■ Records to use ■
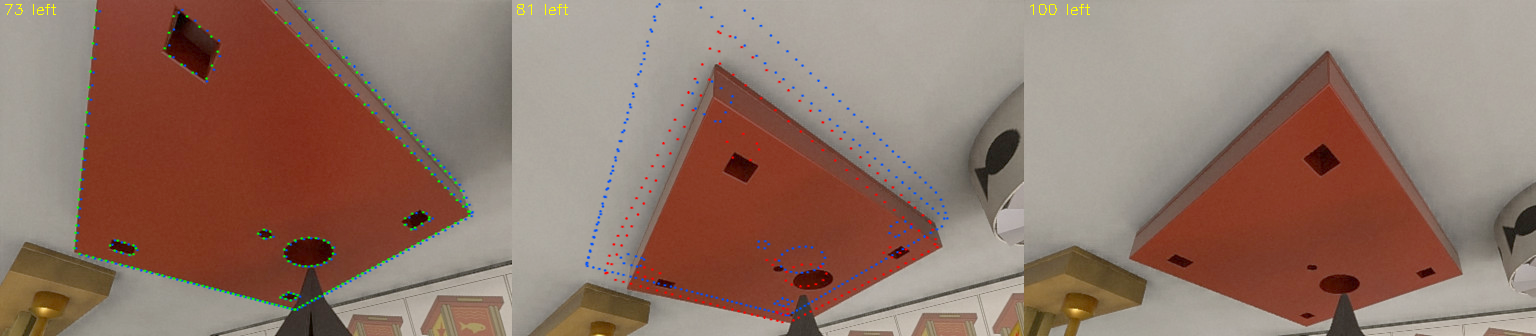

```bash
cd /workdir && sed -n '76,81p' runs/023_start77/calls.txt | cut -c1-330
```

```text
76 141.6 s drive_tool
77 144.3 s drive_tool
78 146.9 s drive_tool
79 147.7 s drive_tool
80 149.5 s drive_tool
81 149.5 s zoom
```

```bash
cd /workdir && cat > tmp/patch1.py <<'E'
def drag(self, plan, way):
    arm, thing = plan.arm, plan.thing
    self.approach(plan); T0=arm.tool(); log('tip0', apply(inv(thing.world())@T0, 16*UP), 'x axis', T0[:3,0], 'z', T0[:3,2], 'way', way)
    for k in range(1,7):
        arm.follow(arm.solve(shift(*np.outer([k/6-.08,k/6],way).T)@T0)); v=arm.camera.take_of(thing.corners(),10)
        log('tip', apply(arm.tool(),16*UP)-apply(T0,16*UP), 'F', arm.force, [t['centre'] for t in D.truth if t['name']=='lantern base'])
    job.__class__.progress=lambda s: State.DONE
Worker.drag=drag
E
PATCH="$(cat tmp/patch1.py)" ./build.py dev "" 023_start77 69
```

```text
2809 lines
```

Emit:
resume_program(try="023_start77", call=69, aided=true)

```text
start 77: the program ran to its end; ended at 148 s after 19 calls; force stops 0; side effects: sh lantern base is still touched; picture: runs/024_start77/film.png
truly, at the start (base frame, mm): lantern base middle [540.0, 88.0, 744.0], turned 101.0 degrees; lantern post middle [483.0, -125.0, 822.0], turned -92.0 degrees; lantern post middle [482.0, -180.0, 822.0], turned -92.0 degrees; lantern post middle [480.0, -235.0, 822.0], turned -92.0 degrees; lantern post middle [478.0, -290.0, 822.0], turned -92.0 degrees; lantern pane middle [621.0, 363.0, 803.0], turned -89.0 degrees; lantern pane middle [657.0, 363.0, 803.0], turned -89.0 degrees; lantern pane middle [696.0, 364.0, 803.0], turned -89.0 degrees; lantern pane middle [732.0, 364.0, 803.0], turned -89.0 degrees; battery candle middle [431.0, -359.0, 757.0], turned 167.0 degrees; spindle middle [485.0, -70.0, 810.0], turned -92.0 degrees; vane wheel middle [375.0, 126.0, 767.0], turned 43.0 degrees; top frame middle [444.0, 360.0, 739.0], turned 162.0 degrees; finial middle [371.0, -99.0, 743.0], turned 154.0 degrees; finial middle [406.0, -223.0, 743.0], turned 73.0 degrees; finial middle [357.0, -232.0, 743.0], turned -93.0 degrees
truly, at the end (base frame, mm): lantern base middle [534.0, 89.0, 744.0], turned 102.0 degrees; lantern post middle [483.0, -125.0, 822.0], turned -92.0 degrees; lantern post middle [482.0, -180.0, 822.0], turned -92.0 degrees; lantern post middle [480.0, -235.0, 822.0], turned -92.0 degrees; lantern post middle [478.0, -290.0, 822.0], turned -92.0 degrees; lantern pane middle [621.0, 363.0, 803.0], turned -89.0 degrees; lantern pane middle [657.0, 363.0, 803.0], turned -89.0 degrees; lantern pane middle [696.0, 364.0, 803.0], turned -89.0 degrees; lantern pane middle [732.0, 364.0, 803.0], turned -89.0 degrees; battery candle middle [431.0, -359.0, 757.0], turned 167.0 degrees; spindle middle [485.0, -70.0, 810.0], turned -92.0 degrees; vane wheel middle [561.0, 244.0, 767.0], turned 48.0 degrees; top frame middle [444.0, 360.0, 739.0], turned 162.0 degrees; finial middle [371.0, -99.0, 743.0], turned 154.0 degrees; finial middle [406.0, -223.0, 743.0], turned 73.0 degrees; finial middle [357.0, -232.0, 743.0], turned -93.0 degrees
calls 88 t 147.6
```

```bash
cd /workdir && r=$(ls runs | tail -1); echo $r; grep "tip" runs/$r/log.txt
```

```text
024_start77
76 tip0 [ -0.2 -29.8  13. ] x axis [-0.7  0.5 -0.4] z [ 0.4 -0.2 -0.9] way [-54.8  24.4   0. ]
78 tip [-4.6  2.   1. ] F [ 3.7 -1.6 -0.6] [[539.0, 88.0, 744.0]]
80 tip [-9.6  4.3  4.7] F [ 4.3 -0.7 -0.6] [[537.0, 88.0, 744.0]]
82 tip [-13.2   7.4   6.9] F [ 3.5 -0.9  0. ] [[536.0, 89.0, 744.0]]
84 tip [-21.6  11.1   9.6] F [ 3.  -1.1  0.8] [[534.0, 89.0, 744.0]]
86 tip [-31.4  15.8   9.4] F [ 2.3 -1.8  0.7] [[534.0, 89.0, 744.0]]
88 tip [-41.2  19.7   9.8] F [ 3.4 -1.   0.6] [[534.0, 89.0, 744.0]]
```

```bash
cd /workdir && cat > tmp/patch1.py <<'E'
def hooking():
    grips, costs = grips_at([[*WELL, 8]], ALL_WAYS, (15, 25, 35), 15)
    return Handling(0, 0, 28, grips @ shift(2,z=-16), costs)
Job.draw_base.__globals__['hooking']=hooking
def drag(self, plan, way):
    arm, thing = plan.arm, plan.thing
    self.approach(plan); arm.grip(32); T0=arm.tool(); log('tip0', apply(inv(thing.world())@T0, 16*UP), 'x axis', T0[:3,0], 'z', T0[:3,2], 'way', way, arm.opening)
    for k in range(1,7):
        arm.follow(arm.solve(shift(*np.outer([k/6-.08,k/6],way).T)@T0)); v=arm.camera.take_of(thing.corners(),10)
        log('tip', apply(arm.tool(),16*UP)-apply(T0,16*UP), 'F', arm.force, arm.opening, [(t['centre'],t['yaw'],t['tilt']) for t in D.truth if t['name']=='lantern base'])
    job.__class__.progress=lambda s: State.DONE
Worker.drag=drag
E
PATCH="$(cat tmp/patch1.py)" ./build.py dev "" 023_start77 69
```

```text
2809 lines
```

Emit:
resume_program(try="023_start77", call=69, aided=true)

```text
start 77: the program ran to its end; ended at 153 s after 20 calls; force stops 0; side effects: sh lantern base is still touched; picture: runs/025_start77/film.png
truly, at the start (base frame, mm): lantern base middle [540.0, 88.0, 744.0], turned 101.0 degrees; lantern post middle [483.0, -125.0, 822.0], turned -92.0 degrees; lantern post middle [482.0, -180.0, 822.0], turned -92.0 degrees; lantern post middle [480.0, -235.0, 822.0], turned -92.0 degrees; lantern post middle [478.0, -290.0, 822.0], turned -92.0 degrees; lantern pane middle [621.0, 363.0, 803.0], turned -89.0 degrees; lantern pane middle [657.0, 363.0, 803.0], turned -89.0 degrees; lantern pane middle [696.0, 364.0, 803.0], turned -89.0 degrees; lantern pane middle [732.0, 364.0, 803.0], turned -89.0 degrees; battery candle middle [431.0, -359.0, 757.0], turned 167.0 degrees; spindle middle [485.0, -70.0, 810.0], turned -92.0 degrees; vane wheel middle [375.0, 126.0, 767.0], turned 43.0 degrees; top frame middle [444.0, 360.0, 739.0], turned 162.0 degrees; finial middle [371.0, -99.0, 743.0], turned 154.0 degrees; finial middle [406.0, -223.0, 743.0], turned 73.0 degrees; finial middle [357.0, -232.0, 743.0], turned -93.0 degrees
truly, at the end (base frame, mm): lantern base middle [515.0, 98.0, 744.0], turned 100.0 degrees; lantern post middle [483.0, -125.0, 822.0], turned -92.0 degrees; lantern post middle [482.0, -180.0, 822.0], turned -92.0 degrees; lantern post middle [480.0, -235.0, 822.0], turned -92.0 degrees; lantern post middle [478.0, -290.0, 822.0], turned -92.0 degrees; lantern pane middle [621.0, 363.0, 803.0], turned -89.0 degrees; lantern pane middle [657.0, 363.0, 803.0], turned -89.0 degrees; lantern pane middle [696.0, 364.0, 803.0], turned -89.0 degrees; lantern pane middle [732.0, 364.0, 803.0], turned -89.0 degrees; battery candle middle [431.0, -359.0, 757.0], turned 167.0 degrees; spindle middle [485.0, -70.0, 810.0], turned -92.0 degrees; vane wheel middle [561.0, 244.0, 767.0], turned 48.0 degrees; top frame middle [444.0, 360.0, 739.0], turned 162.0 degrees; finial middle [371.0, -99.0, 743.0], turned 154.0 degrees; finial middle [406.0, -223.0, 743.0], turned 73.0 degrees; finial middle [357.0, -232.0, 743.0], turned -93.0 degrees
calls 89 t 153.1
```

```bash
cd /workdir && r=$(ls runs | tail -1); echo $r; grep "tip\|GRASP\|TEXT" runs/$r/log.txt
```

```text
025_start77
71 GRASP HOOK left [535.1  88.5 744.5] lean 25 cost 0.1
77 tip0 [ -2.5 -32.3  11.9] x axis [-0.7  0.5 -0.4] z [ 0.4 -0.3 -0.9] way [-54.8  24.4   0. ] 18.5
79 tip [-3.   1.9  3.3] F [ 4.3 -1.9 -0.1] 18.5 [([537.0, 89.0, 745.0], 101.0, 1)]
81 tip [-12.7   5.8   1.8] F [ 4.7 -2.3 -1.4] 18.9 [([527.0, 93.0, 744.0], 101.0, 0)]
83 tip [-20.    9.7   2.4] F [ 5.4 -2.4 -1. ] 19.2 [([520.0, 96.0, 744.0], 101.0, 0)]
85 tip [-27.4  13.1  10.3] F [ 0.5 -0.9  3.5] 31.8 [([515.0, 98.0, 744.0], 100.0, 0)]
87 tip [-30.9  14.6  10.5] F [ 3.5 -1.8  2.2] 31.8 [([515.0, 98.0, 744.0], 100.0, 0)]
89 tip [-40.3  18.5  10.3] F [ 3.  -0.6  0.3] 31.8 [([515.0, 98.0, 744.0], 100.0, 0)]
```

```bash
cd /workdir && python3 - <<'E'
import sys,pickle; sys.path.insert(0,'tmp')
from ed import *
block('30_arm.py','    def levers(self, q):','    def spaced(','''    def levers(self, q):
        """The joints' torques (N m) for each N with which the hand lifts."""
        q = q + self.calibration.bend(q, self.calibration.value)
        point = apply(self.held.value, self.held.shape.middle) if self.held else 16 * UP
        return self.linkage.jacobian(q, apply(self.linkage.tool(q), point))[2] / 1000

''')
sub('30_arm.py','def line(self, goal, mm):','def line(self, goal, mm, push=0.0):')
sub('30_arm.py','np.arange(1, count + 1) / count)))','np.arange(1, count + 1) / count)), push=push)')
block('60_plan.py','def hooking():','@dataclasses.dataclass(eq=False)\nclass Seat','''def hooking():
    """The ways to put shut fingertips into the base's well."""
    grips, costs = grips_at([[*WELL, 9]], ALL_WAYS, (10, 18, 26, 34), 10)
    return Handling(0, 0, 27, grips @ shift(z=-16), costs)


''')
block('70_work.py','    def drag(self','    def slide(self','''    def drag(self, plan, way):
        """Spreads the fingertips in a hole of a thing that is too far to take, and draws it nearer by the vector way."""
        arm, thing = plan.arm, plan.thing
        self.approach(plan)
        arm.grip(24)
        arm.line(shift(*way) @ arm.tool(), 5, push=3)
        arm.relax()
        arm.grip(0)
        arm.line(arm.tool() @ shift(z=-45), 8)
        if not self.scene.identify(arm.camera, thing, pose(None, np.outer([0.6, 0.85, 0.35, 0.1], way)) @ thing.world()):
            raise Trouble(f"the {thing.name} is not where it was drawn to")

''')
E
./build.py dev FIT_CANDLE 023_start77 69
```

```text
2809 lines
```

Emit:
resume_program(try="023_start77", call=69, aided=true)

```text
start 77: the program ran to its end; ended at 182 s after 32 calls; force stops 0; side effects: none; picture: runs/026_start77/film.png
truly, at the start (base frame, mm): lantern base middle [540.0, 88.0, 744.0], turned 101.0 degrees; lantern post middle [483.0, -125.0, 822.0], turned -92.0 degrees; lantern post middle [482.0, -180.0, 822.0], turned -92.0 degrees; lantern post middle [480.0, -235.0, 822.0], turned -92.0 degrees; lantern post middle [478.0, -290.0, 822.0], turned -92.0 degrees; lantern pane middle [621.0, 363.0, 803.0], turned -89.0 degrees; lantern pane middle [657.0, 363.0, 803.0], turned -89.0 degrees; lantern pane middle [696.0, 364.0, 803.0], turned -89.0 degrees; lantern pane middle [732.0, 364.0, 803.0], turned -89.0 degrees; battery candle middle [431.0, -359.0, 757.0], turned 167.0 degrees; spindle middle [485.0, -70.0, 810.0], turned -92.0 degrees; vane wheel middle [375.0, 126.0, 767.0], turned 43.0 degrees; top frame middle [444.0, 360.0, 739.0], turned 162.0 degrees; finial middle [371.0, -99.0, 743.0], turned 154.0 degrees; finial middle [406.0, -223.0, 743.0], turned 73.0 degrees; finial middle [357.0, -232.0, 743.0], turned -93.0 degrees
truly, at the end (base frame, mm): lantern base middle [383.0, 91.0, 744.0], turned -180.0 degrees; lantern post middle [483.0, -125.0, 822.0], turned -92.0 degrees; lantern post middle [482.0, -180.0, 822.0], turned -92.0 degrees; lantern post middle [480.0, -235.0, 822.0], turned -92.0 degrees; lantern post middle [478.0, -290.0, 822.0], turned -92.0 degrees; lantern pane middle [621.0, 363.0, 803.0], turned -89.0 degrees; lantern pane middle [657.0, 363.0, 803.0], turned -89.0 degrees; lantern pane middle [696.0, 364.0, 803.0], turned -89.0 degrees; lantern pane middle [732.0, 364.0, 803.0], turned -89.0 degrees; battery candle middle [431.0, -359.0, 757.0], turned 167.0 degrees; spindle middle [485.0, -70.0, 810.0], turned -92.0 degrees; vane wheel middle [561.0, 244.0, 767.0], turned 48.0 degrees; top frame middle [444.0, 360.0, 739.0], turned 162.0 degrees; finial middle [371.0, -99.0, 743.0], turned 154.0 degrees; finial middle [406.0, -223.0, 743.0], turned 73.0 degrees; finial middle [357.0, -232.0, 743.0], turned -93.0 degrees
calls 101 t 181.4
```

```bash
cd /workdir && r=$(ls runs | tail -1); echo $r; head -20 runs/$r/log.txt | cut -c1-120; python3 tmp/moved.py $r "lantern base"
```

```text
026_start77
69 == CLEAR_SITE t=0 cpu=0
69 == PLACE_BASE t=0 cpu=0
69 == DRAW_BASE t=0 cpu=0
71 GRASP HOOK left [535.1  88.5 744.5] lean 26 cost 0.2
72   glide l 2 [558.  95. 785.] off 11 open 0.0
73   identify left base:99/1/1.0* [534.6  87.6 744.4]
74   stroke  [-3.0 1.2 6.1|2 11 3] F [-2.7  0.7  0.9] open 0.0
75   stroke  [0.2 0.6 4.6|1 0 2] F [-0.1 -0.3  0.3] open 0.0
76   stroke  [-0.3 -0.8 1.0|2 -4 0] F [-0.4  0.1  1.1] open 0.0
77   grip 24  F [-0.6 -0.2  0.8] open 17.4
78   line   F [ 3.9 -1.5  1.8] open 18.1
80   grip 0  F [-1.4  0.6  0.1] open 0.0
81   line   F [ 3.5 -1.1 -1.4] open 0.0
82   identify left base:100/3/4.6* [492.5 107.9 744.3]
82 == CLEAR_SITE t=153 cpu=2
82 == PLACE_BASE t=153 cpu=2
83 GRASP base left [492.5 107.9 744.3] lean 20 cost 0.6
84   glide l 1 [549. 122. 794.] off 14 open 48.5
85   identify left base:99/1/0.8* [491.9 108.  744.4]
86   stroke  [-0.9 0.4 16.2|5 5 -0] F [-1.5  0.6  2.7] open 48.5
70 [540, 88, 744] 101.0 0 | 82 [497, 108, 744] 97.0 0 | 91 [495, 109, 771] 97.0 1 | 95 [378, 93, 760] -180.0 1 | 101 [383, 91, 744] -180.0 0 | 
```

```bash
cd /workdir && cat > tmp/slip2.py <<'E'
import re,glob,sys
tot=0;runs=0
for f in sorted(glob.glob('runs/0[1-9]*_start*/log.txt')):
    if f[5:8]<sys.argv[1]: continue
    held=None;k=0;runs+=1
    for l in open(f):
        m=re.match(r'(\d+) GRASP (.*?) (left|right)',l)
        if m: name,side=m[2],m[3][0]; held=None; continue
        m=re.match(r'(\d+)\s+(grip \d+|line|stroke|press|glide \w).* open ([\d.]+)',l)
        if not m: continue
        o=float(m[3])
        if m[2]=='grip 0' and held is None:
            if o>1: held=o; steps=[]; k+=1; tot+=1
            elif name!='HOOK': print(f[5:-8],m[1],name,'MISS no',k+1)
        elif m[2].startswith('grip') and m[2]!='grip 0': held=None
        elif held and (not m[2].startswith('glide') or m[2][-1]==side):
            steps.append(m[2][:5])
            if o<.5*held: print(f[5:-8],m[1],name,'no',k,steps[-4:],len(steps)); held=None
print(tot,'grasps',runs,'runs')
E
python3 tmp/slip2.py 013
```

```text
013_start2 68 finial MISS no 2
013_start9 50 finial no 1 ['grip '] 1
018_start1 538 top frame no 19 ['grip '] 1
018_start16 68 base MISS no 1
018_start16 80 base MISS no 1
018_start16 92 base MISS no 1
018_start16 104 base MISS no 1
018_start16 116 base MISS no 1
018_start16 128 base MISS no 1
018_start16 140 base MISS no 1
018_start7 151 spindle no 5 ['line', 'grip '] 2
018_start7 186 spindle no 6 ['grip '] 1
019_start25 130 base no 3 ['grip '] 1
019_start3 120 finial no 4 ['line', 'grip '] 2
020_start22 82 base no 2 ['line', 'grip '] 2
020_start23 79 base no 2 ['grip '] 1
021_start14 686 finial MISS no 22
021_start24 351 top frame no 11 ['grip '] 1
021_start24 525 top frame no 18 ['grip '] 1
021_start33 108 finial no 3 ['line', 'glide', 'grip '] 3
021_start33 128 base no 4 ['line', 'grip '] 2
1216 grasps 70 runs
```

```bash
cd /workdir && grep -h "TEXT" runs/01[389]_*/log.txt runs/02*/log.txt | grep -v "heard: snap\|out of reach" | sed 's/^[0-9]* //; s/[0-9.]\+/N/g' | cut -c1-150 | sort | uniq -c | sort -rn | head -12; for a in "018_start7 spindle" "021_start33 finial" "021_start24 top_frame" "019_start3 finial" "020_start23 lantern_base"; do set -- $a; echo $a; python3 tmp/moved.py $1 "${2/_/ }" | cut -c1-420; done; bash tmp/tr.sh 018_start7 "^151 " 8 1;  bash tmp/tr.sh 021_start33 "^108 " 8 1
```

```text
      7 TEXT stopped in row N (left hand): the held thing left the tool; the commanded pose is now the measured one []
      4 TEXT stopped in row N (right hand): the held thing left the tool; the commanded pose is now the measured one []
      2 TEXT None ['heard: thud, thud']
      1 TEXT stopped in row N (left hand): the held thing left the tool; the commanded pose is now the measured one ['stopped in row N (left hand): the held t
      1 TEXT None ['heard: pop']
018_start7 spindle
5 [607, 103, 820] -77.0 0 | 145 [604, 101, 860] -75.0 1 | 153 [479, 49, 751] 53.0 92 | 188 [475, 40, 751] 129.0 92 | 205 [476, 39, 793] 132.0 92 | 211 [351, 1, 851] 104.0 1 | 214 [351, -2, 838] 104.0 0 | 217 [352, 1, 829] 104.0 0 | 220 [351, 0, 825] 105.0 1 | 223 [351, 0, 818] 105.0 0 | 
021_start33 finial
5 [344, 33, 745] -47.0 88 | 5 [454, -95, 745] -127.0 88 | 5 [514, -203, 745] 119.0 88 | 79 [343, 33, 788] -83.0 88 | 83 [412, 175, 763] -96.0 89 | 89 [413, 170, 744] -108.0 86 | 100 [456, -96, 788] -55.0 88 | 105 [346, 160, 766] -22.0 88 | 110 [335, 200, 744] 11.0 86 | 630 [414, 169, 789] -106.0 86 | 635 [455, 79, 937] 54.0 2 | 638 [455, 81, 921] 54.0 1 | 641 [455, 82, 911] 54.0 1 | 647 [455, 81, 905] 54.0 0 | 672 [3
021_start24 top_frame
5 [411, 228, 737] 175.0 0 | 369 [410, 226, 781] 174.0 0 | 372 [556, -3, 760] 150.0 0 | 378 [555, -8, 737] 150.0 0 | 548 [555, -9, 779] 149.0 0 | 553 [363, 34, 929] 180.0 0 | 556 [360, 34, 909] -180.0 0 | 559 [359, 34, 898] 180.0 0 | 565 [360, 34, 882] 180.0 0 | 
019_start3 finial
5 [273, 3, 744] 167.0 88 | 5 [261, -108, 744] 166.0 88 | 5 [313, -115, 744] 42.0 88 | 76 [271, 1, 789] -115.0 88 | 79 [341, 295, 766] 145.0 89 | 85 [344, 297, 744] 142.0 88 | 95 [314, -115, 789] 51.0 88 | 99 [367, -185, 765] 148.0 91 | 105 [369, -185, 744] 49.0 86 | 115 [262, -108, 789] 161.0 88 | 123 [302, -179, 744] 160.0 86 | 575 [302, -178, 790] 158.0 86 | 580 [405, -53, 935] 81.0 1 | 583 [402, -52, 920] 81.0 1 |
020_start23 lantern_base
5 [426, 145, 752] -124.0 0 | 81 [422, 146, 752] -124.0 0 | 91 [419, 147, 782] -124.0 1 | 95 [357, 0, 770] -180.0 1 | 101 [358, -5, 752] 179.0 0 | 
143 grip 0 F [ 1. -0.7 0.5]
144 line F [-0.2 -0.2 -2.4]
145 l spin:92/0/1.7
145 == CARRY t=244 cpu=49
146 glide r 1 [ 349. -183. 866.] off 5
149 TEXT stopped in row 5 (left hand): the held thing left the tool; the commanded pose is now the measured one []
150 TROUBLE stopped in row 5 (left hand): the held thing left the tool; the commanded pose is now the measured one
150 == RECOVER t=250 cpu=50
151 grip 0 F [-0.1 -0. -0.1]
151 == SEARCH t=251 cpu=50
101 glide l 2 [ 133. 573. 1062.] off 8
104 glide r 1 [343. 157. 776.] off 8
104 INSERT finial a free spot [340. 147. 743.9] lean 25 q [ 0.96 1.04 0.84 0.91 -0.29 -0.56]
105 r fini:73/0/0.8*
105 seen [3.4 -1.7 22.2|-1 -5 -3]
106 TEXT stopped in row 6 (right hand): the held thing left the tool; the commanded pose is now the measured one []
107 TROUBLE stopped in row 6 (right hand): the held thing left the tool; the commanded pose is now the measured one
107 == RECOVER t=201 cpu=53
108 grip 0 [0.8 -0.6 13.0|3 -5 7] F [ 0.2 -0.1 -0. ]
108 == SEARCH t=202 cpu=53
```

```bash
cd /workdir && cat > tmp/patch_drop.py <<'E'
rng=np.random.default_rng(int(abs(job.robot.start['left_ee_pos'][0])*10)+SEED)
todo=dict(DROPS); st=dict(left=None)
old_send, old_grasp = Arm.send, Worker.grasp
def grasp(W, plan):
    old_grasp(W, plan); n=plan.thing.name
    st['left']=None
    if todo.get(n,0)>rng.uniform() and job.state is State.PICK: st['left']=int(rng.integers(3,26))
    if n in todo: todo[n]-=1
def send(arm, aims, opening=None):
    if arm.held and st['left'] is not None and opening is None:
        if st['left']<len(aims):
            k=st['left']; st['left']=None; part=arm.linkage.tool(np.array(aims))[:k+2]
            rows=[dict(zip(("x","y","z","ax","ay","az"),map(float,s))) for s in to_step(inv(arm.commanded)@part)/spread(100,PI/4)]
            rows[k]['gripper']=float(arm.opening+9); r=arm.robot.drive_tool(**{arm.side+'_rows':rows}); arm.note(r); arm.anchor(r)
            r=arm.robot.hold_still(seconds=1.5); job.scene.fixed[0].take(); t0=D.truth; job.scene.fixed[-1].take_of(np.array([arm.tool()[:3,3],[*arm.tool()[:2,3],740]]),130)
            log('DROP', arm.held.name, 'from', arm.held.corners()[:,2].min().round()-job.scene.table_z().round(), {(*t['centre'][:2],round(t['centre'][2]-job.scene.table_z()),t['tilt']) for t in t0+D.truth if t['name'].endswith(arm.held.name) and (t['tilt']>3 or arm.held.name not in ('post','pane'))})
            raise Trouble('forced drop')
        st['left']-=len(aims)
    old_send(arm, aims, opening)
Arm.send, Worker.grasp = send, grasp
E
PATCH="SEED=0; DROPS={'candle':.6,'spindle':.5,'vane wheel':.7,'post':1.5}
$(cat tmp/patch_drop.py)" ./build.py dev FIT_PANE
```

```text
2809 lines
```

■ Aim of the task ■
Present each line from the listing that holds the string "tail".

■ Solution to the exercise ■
cd /workdir && r=$(ls runs | tail -1); echo $r; grep "tip" runs/$r/log.txt
cd /workdir && r=$(ls runs | tail -1); echo $r; grep "tip\|GRASP\|TEXT" runs/$r/log.txt
cd /workdir && r=$(ls runs | tail -1); echo $r; head -20 runs/$r/log.txt | cut -c1-120; python3 tmp/moved.py $r "lantern base"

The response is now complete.